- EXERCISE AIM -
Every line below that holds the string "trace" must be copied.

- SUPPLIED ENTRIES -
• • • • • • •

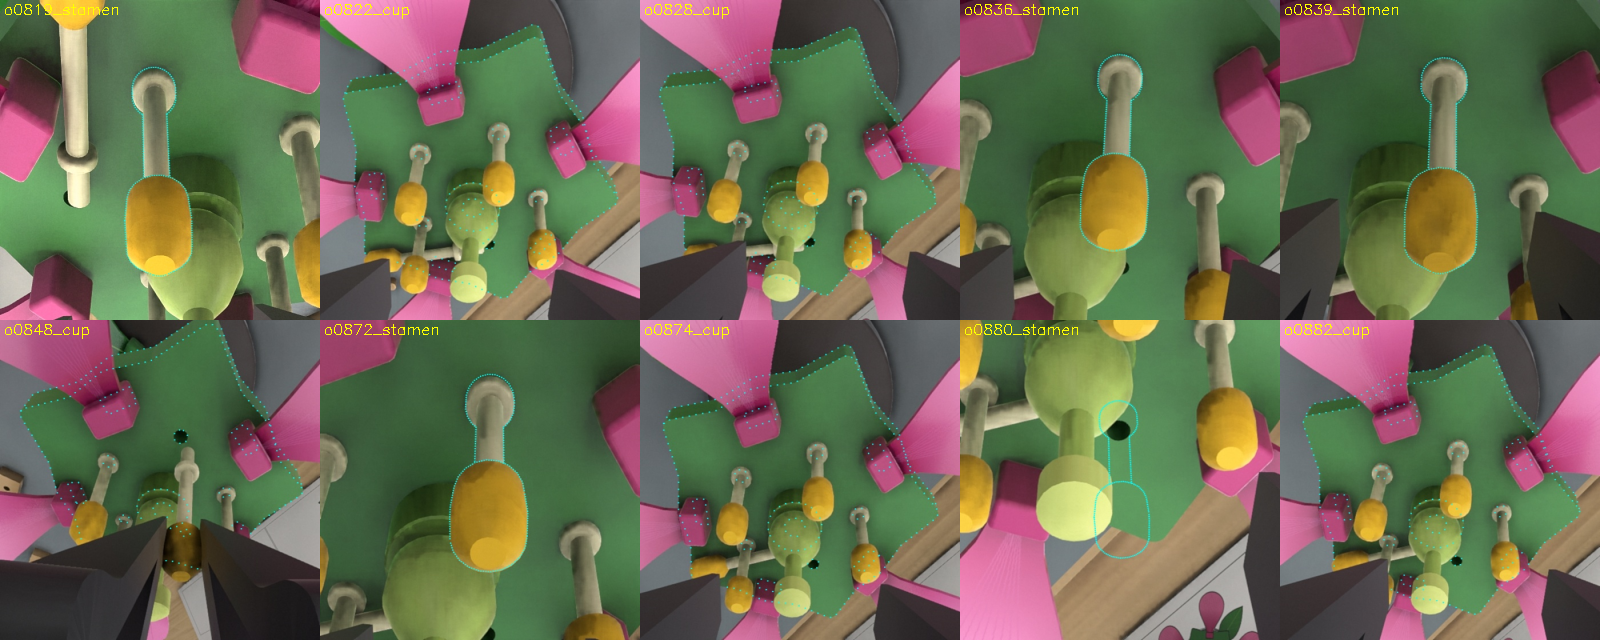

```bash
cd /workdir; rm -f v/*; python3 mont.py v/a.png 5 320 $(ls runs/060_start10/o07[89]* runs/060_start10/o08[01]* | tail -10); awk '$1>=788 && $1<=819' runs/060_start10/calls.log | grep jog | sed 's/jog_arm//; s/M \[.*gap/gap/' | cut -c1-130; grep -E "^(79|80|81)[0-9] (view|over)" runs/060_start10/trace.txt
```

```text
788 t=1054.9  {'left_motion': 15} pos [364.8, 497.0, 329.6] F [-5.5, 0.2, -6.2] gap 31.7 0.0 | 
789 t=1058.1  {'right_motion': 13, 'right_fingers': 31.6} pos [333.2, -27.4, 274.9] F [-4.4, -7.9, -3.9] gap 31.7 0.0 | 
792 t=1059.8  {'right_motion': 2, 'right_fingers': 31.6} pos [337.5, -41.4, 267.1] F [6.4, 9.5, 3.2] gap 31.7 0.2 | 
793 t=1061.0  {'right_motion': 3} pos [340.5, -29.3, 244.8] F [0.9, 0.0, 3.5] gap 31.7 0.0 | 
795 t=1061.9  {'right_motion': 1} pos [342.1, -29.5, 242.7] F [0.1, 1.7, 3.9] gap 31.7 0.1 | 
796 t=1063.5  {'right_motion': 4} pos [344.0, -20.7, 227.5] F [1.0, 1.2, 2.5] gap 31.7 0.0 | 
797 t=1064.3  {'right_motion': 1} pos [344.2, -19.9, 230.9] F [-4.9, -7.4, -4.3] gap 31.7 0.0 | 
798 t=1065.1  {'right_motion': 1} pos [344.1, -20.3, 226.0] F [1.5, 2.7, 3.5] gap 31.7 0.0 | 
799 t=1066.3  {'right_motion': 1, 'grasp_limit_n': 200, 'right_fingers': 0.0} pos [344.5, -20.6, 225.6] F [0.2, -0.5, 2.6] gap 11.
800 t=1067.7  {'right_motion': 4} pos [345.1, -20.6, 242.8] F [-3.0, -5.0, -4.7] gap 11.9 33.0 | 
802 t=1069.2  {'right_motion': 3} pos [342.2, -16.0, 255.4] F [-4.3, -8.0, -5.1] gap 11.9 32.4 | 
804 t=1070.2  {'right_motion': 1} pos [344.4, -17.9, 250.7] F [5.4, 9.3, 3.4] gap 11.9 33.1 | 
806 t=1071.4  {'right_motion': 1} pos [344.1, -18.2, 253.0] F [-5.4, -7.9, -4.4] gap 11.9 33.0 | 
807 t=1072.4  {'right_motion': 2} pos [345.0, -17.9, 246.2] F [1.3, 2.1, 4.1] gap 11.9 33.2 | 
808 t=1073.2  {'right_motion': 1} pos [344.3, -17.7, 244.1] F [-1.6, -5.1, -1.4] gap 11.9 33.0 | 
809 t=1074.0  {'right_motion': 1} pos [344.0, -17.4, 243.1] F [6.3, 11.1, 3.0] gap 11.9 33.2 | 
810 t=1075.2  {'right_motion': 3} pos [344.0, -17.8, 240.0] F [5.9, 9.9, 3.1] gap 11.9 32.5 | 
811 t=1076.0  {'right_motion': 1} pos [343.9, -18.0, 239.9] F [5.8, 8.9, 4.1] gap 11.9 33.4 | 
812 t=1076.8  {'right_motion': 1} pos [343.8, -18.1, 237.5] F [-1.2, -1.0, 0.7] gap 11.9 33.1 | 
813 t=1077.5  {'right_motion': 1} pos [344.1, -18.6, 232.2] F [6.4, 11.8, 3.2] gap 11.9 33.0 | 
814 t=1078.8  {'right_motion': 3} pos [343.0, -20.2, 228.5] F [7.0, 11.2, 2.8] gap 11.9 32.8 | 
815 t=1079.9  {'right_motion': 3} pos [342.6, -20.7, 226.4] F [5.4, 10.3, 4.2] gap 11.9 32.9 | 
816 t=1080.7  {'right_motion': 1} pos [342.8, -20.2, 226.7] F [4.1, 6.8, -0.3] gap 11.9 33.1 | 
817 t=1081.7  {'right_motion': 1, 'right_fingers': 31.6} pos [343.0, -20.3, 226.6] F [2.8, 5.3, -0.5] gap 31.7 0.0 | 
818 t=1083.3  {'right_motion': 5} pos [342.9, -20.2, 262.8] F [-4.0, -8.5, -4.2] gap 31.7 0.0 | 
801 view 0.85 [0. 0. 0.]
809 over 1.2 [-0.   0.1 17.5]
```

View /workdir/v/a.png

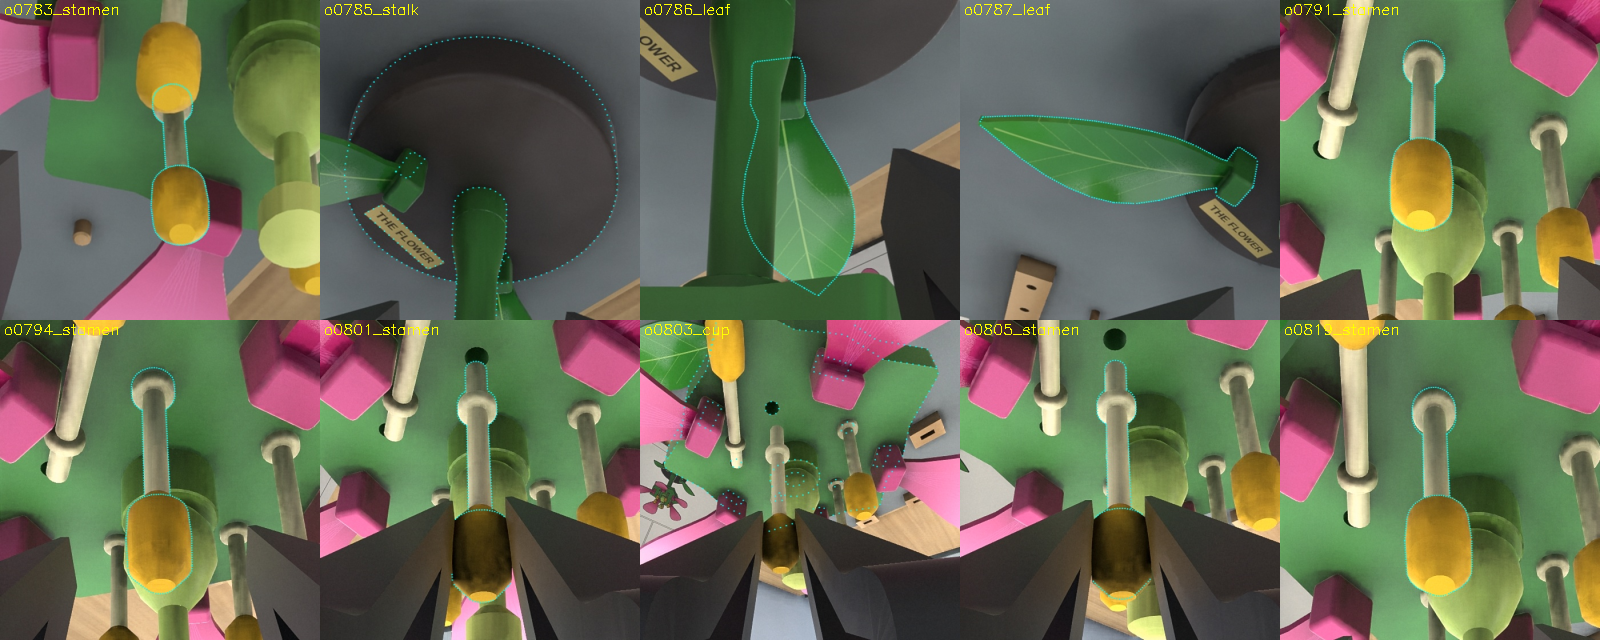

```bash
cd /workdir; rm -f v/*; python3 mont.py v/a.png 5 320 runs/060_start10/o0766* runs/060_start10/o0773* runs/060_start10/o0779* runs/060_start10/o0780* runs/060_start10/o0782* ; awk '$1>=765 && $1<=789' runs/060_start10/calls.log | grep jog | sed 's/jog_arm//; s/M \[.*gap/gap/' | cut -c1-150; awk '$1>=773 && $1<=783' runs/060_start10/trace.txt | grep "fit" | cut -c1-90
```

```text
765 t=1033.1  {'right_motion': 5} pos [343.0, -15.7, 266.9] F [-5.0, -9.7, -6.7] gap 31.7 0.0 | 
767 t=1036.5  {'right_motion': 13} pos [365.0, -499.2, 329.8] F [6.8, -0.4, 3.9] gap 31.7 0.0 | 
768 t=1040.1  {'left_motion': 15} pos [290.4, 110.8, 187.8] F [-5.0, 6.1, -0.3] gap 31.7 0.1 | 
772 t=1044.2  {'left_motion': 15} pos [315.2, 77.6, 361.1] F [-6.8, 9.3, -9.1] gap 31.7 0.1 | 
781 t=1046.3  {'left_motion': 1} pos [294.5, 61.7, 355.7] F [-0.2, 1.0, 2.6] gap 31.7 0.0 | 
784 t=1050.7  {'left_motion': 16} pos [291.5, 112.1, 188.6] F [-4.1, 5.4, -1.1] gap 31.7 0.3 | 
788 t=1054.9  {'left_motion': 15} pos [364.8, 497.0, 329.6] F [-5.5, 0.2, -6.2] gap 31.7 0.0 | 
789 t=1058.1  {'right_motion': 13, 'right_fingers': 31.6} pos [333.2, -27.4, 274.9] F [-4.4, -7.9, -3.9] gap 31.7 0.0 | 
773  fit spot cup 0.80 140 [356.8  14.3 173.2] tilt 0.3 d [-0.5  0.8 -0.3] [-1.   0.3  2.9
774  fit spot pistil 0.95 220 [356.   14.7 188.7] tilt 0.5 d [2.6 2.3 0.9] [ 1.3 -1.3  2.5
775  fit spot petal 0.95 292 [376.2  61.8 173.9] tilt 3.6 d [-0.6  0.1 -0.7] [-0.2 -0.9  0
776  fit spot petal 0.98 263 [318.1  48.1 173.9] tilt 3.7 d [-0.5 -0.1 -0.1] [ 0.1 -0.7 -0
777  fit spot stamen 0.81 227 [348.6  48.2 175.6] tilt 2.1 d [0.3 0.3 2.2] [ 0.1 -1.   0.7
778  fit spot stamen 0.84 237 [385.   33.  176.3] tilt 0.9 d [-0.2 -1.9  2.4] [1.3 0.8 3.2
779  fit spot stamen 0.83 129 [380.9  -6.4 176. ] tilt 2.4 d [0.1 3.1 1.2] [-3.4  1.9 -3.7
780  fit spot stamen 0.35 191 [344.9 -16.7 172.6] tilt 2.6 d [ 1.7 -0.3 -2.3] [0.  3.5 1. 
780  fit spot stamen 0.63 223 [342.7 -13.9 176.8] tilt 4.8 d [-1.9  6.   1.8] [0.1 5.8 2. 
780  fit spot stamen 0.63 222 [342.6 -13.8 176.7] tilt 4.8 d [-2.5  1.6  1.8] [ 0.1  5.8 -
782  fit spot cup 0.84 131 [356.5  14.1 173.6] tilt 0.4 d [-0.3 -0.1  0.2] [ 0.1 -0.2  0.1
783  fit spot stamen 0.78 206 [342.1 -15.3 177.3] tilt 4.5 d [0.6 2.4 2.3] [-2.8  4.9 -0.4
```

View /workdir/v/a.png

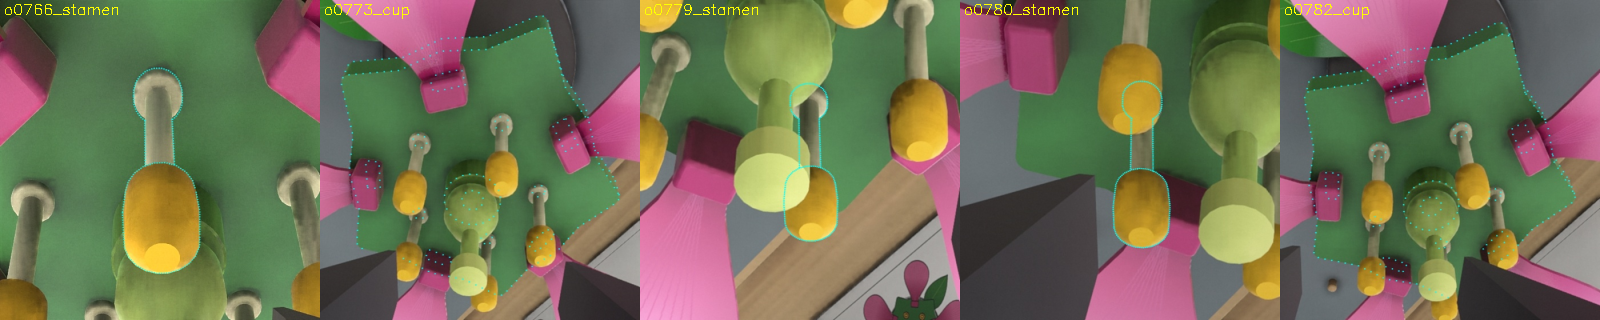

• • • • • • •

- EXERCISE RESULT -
cd /workdir; rm -f v/*; python3 mont.py v/a.png 5 320 $(ls runs/060_start10/o07[89]* runs/060_start10/o08[01]* | tail -10); awk '$1>=788 && $1<=819' runs/060_start10/calls.log | grep jog | sed 's/jog_arm//; s/M \[.*gap/gap/' | cut -c1-130; grep -E "^(79|80|81)[0-9] (view|over)" runs/060_start10/trace.txt
cd /workdir; rm -f v/*; python3 mont.py v/a.png 5 320 runs/060_start10/o0766* runs/060_start10/o0773* runs/060_start10/o0779* runs/060_start10/o0780* runs/060_start10/o0782* ; awk '$1>=765 && $1<=789' runs/060_start10/calls.log | grep jog | sed 's/jog_arm//; s/M \[.*gap/gap/' | cut -c1-150; awk '$1>=773 && $1<=783' runs/060_start10/trace.txt | grep "fit" | cut -c1-90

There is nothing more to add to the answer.